A US convoy of more than a dozen vehicles was spotted driving south of the northeastern city of Qamishli, likely heading to the oil-rich Deir Az Zor area, or possibly to another base nearby. The Syrian Observatory for Human Rights, a UK-based war monitor, also reported the convoy, saying it arrived earlier from Iraq.
A large convoy of Syrian government troops was also spotted heading toward the M4 highway. Syrian state news agency SANA said troops had entered the region of Ras al-Ain, deploying to eight villages along the highway and close to the Syria-Turkey border.
Syrian government troops had not set foot in northeastern Syria since 2012, when the government pulled out to focus on the war elsewhere in Syria.
The SDF, spearheaded by the Kurdish People’s Protection Units (YPG), took control of the area when it allied itself with the US in its battle against ISIL in the region. Since its founding in 2015, it significantly expanded its control across northern and eastern Syria and has sought to create an autonomous federation there.
But after Trump ordered his forces to withdraw from Kurdish-held areas, allowing for a Turkish offensive launched on October 9, the SDF turned to Russia and Damascus for protection. The government deployment began in mid-October.
The Turkish-led operation was announced as part of Ankara’s plan to carve out a so-called “safe zone” – cleared of the SDF – to which some of the 3.6 million Syrian refugees currently living in Turkey can be returned.
A separate deal reached between Turkey and Russia earlier this week accelerated the Syrian government deployment as joint Russian-Syrian patrols are part of the new border arrangements.
But Russia was critical that Washington will continue to keep troops in Syria.
Russian Foreign Ministry spokesman Igor Konashenkov said: “What Washington is doing now, the seizure and control of oil fields in eastern Syria under its armed control, is, quite simply, international state banditry.”
“All hydrocarbon deposits and other minerals located on the territory of Syria do not belong to the ISIL terrorists, and even less to the ‘American defenders from ISIL terrorists,’ but exclusively to the Syrian Arab Republic,” he added.
“The real cause of this illegal action by the United States in Syria lies far from the ideals that Washington has proclaimed and from the slogans of fighting terrorism,” Konashenkov said.
After ordering his troops home, Trump said he will leave up to 300 troops in southern Syria before Esper announced that another residual force was being considered in eastern Syria to protect oil fields.
Russian Foreign Minister Sergey Lavrov and US Secretary of State Mike Pompeo spoke by telephone on Saturday.
“From the Russian side, the necessity was emphasised of refraining from steps undermining the sovereignty and territorial integrity of that county,” the ministry said in a statement.
Meanwhile, Turkish President Recep Tayyip Erdogan said on Saturday that Turkey would “clear terrorists” on its border in northern Syria if the SDF did not withdraw by the end of a deadline agreed with Russia.

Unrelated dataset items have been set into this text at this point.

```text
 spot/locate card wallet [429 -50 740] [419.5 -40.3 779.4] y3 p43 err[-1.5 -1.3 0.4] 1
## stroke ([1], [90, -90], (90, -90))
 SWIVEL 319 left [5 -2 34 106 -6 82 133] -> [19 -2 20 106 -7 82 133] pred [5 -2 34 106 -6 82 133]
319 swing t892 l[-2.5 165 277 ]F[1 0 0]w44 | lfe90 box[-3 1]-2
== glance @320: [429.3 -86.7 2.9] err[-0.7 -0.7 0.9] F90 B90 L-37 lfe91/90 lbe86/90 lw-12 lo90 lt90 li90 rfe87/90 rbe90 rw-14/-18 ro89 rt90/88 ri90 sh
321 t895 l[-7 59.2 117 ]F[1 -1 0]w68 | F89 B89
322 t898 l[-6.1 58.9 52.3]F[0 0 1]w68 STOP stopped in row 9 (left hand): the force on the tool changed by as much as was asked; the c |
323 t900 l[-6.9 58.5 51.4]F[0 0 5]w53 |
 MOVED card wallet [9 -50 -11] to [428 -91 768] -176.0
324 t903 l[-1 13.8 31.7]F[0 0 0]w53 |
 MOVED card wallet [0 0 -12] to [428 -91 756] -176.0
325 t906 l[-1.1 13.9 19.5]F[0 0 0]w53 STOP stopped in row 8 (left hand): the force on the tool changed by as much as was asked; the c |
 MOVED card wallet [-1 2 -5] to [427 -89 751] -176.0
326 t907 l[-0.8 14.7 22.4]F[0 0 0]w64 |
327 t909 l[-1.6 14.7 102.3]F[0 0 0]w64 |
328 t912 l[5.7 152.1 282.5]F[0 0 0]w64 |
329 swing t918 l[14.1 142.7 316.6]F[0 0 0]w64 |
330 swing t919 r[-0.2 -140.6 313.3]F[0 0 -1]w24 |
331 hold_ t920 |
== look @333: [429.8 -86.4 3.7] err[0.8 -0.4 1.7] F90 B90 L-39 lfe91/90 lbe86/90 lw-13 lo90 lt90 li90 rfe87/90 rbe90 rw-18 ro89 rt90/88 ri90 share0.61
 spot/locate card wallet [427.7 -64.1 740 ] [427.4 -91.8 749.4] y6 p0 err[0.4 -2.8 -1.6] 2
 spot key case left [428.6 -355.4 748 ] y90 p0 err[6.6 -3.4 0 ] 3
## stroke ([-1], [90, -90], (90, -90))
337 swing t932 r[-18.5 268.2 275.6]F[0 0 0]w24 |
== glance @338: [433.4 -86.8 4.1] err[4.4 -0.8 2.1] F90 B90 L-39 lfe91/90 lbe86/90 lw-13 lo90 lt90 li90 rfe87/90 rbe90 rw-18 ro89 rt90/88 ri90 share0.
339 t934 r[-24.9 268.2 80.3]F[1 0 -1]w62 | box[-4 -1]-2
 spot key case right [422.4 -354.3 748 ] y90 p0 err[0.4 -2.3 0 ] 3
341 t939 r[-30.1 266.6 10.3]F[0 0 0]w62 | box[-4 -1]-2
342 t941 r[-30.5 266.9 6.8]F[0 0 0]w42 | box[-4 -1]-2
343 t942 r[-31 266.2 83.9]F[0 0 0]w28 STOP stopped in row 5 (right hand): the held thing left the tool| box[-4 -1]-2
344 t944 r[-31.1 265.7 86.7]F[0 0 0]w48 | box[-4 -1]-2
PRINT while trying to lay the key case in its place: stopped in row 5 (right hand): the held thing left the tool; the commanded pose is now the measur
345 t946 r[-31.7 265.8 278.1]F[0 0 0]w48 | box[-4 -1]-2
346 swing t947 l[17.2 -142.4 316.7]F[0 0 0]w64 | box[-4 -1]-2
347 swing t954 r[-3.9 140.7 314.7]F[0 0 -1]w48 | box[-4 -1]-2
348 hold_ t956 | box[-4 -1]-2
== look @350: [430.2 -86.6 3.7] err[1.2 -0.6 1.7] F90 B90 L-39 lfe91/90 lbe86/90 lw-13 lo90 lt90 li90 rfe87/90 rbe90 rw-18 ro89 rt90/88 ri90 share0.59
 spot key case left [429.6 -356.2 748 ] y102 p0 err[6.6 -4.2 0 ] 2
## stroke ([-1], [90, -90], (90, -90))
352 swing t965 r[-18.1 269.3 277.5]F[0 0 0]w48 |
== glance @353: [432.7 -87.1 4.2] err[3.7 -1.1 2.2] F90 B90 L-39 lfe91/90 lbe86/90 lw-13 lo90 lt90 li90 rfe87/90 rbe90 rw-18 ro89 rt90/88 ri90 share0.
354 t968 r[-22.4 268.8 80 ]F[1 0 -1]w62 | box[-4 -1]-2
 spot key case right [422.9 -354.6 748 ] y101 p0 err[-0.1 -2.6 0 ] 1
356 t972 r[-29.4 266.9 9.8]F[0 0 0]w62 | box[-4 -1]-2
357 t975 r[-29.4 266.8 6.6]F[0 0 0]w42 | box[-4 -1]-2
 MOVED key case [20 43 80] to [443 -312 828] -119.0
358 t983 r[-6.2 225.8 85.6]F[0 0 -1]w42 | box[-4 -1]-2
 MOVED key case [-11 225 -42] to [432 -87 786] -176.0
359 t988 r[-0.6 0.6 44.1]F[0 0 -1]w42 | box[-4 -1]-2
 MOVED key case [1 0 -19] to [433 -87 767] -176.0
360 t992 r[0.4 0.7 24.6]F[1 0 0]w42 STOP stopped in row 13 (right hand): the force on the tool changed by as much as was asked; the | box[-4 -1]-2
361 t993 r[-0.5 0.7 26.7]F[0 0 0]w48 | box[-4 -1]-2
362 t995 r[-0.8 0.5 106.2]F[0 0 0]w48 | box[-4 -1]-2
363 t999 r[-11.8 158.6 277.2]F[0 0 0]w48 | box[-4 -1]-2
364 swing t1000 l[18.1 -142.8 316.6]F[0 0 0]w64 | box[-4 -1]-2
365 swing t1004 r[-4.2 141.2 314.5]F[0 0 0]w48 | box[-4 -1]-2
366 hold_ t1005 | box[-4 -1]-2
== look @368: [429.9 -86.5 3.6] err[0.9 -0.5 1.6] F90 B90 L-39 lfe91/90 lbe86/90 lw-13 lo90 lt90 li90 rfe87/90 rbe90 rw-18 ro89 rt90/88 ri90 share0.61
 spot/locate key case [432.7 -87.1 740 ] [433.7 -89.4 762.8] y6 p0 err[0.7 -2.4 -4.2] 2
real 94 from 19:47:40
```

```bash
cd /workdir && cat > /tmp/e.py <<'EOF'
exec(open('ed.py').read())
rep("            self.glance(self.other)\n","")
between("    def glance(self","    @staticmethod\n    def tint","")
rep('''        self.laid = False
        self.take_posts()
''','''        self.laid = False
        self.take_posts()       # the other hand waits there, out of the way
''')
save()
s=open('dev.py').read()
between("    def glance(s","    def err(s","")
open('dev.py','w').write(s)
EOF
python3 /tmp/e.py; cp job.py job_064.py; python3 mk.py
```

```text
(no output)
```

“If the terrorists are not cleared at the end of the 150 hours, we will take control and clean it ourselves,” Erdogan said during a speech in Istanbul, referring to the YPG-led SDF.
Ankara views the YPG as an extension of the outlawed Kurdistan Workers’ Party (PKK), and has long made it clear it wants to rid the border area of “terrorist elements”.
The PKK has waged a decades-long armed campaign against Turkey, aiming to form an independent state, and is considered a “terrorist group” by Ankara and many Western countries.
Erdogan and Russian President Vladimir Putin agreed on a deal in the Black Sea resort of Sochi on Tuesday in which Moscow will “facilitate the removal” of the fighters and their weapons from within 30 kilometres (18 miles) of the border.
The deadline ends at 6pm local time (15:00 GMT) on Tuesday.
Despite his threat, Erdogan said Turkey had “to a large extent” reached its goal in terms of setting up a “safe zone” to protect against attacks from ISIL and the SDF.